With regard to Graff’s claim that I misrepresent his view of theory as a private enclave as something unique to theory: it is true that Graff makes the (contestable) claim that ‘all academic fields’ are esoteric enclaves to the ‘lay public’, but he also goes on to qualify this point by suggesting that the more traditional fields still have a ‘sentimental pretence’ that they have an ‘audience outside the field’, in contrast to critical theory, which has ‘simply abandoned this pretence’, and delights in ‘flaunting its difficulty and esotericism’. I took this to mean that some enclaves (particularly critical theory’s) are more enclave-ish than others.

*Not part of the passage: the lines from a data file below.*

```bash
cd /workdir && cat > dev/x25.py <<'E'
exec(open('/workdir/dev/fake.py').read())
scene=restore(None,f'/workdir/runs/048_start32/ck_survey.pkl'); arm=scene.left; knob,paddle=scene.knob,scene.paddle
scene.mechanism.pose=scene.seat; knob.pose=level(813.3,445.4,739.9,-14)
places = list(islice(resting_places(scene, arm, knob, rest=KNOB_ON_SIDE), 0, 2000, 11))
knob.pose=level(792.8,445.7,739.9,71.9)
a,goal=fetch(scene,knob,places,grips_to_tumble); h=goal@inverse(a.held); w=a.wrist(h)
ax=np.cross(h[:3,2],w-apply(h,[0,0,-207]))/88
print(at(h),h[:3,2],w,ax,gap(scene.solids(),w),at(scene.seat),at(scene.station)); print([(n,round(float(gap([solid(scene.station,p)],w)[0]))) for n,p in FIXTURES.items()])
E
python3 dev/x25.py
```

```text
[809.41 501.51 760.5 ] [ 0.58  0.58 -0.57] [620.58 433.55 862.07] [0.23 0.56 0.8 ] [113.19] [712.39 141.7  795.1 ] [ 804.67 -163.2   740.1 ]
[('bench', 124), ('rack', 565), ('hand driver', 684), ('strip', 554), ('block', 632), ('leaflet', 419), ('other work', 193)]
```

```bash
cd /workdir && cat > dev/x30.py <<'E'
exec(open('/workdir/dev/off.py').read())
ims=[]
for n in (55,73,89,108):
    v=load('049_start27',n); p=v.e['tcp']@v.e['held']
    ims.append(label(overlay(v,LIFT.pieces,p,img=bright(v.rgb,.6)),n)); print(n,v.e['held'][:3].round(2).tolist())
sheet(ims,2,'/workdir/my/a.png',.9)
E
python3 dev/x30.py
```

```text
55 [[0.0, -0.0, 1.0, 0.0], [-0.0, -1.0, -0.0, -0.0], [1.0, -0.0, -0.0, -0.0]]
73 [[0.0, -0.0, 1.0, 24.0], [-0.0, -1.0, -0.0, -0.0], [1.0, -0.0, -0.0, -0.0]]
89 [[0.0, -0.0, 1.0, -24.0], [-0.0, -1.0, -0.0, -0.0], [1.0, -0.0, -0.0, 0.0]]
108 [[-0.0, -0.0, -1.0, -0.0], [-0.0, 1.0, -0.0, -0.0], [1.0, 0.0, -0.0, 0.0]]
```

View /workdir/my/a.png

Graff does seem to agree with my claim that he ‘laments’ the ‘assimiliation’ of criticism as a field among others. What I’m wrong about, evidently, is the source of the lamentation: Graff seems to want theory to provide the overall structure for reformation of the university, so that real communication and conflict may be brought about in a ‘planned way’. Perhaps some theory, somewhere, some day may accomplish this feat; again, I’m sceptical. But I fail to see how theory can leap to the task of overall reformation of academic institutions without first taking the modest step of establishing itself as a field or specialty, with all the hazards that entails. I don’t agree with Graff’s certainty that ‘the assimilation of theory as a field’ leaves the ‘rest of the faculty free to ignore the issues’ it raises. Would a refusal to treat theory as a ‘field’ force colleagues to confront it? Or would it simply make theory a nonexistent category in the practical affairs of literary study?
I plead guilty, then, to an oversimplification of Graff’s position, and to a possible misunderstanding of his ideological position vis-à-vis the ‘conservatives’ he wants to distance himself from. But I do hope it is clear how Graffs all-or-nothing rhetoric can invite such misunderstandings (not to mention his earlier, much less qualified attacks on theory in Literature against Itself). I’m delighted to see the leopard can change his spots.